As my motherhood is progressing, my childhood memories are acquiring new meanings in light of the current discourses of art, gender and immigrant identities, writes Mee Jey, an Indian immigrant artist based in St. Louis

Toys of childhood

My grandmother was like a chocolate fudge; brown skinned, squishy, sweet and very soothing. I hung around with her always and for that I often got ridiculed by older siblings and cousins as dadi-amma. But little did I care about any of those names. What I loved the most about being by her side was the phantasmagorical trips she took me on through her stories, rag-dolls and clay puppets on light-less nights. She was like, what I may equate her now with, virtual reality glasses. Her words and handcrafted dolls created a world never seen or heard before, a world riddled with mysteries and kindness, with lessons for life, and with brevity necessary for a tender soul. She was my portal to a world that comforted me, guided me and caressed my inquisitive mind.

My grandmother died when I was nine. With her ended my childhood, my frequent trips to mysterious lands and encounters with mesmerising mythic characters. I became an ordinary child in this ordinary world with ordinary friends.
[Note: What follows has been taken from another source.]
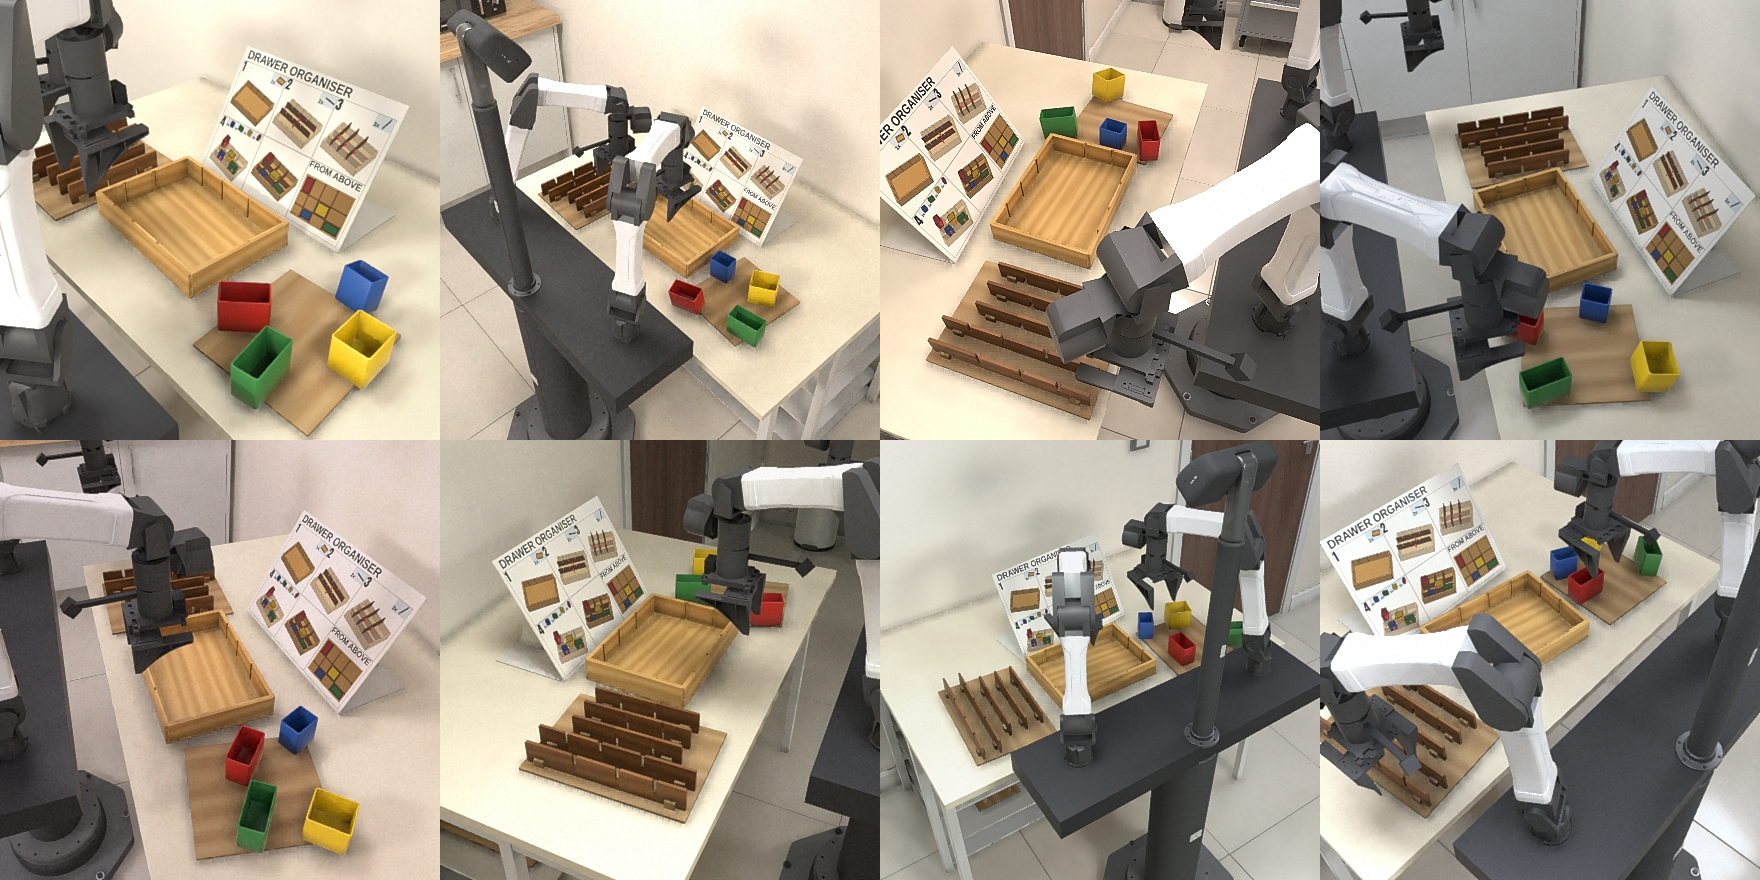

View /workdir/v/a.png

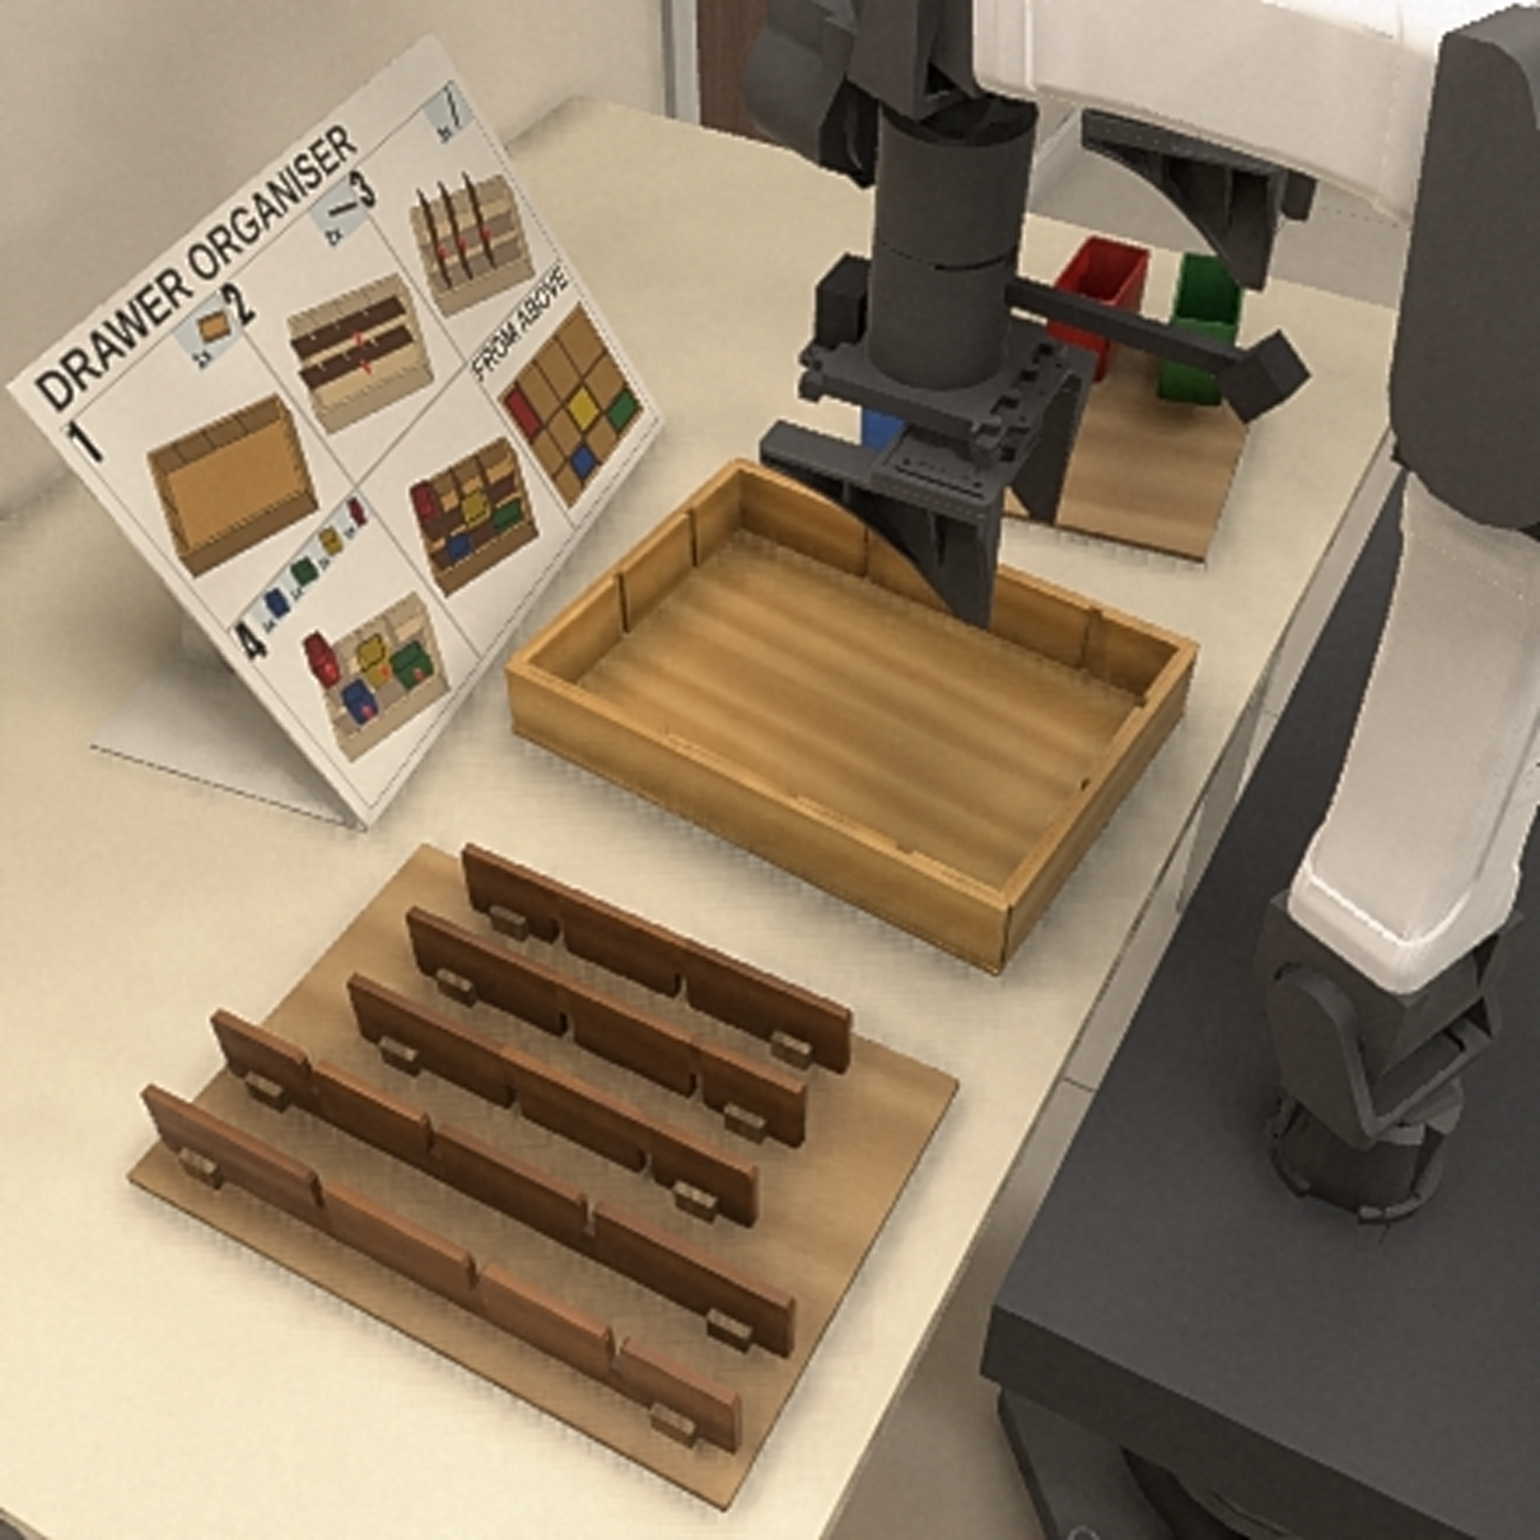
But the only extraordinary possessions I had were those rag-dolls, the memories of my grandmother crafting those puppets and her words engraved on my tabula-rasa. Soon I left my ancestral home and forgot about all of it until my own child reminded me of my childhood.

Crafting childhood

As my motherhood is progressing, my childhood memories are acquiring new meanings in light of the current discourses of art, gender and immigrant identities. Uprooted many times from homes that we lived in, until I moved away from the country of my origin, absence had a different meaning. Family acquired a different meaning when the absence of grandparents became evident for my child. A painful realisation of how my grandparents were a window to my cultural and historical past, my role as a mother became loaded with double responsibilities; to enlighten my child about his ‘past’ and shape his future. But home away from home devoid of physical and cultural markers of history, mythology and sounds, smell and colours, become a dau­nting task. This dual task transformed into a creative pursuit of revisiting my own childhood memories, and recreating them in physically perceivable form for my toddler.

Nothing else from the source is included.